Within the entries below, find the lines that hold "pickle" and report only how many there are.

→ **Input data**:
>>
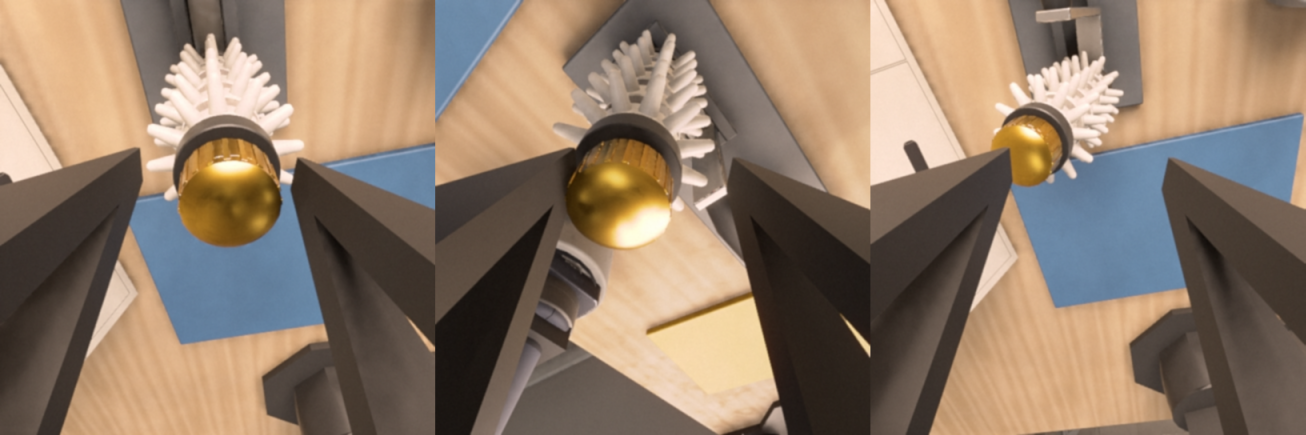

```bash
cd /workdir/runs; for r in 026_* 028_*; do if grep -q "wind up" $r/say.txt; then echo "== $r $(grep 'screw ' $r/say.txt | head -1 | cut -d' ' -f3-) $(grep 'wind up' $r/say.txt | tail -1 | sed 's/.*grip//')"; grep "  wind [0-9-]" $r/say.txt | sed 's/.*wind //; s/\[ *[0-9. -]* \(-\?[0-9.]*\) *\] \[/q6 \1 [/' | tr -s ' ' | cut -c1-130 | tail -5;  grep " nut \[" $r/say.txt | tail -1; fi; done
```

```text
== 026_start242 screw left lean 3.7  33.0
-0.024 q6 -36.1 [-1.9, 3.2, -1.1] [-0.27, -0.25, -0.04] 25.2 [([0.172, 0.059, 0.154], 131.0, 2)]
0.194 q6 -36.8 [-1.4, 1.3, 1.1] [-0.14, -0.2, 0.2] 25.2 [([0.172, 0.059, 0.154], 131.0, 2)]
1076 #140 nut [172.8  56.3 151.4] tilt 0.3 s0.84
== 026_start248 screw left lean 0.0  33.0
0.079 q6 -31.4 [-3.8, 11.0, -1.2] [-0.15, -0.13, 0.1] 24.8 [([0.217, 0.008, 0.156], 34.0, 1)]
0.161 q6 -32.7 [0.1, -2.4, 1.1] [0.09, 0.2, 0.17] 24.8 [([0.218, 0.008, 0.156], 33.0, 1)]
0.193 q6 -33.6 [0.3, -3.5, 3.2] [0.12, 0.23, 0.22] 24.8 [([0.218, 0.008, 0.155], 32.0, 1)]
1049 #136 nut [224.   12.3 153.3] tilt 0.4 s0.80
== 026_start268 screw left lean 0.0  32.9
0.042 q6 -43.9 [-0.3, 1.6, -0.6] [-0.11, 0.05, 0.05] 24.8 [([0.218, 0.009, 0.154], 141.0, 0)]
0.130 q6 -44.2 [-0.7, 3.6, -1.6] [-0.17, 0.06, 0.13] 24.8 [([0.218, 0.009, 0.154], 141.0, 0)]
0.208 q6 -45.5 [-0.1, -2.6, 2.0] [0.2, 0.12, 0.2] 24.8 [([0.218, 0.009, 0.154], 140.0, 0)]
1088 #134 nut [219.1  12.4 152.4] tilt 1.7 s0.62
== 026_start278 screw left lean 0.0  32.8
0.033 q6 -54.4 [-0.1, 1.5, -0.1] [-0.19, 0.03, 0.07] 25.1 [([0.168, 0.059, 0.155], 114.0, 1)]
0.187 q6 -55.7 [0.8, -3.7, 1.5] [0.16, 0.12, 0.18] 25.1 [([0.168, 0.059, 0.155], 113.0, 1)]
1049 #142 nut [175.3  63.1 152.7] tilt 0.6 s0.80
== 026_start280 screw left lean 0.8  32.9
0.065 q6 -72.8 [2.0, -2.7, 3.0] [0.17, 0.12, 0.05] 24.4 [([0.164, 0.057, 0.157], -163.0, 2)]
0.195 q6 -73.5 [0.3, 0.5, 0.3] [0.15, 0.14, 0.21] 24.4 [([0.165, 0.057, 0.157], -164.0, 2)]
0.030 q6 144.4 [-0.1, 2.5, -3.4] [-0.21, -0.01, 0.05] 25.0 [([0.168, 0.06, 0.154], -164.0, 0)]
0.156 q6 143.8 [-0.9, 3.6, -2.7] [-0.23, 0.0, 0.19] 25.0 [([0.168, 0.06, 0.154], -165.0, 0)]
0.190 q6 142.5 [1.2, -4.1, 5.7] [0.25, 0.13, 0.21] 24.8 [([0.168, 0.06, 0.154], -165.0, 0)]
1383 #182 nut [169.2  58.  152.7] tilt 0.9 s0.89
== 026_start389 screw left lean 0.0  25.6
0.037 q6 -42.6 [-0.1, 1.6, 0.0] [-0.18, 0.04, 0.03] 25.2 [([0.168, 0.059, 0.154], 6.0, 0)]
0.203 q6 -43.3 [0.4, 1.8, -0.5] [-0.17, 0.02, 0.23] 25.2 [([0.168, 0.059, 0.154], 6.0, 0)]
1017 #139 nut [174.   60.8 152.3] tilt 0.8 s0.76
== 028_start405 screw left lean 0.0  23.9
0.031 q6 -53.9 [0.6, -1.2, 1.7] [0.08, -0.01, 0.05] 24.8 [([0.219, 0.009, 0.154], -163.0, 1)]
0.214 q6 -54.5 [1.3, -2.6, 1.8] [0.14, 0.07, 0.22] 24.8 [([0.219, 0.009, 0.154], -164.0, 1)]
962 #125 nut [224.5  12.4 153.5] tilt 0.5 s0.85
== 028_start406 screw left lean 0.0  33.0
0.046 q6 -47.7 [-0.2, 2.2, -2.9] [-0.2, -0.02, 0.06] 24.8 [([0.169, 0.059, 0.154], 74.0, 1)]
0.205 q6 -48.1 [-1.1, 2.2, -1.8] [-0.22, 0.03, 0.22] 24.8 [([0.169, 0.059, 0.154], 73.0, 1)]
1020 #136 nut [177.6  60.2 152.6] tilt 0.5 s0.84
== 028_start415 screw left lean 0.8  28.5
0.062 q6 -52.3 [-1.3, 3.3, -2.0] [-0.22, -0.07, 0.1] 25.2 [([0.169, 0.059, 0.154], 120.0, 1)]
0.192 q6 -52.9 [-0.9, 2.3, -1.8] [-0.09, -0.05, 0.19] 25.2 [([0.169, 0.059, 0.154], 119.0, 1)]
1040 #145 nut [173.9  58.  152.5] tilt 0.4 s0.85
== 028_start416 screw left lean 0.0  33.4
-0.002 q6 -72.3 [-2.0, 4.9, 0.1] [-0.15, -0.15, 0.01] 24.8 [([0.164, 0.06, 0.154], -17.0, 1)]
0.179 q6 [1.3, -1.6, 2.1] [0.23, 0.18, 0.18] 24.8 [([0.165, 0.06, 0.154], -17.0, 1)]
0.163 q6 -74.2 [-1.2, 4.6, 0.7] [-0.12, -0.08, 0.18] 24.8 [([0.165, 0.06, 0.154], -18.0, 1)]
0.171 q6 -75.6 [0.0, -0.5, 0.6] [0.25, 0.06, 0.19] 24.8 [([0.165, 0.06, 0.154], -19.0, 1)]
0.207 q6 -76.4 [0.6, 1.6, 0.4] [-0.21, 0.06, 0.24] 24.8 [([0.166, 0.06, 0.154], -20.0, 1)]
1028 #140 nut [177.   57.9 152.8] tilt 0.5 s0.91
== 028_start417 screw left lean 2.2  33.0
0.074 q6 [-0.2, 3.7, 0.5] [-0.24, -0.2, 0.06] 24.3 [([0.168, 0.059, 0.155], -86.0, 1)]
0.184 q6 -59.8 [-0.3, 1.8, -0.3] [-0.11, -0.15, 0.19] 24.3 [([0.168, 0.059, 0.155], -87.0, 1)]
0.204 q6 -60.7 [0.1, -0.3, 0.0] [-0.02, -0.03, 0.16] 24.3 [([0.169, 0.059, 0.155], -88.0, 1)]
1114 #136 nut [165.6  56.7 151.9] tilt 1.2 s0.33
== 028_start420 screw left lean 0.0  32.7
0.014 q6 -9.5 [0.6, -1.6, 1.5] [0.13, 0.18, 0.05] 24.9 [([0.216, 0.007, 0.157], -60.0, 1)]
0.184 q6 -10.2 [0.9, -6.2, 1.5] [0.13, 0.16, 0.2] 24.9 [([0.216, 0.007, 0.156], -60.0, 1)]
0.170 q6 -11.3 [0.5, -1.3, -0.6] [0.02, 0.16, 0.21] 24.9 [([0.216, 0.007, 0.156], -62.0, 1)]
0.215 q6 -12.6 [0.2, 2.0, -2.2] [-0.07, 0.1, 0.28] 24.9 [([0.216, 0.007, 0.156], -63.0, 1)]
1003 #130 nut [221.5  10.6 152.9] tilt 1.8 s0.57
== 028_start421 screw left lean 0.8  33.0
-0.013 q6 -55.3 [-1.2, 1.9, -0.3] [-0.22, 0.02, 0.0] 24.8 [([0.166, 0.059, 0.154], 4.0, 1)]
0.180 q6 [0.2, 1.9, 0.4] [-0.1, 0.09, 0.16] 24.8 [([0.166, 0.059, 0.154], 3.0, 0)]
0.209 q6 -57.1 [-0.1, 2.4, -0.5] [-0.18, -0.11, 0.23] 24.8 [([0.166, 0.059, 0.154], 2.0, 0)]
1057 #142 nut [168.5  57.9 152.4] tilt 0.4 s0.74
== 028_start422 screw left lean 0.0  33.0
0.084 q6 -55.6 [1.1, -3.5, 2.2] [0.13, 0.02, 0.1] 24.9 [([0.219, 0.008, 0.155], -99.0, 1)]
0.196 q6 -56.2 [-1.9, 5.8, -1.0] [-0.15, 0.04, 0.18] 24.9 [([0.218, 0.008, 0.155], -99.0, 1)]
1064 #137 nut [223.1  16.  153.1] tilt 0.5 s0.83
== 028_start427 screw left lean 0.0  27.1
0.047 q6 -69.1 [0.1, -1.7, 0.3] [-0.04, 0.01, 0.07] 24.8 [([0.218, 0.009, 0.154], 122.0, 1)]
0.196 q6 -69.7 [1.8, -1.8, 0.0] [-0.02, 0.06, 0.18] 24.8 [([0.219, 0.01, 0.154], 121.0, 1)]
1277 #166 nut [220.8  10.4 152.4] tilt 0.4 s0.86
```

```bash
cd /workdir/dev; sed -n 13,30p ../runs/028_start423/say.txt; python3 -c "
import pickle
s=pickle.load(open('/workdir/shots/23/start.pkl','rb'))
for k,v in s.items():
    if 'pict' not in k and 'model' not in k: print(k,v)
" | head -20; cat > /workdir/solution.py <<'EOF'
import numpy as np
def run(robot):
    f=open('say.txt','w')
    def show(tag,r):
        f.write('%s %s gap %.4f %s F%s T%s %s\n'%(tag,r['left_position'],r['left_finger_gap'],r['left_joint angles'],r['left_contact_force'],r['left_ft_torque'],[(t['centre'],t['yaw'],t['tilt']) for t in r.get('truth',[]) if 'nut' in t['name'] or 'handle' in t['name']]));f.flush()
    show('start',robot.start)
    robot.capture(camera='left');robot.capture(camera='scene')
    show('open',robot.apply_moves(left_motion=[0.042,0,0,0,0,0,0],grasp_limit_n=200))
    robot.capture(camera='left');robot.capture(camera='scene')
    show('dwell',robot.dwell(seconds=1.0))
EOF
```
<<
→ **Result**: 2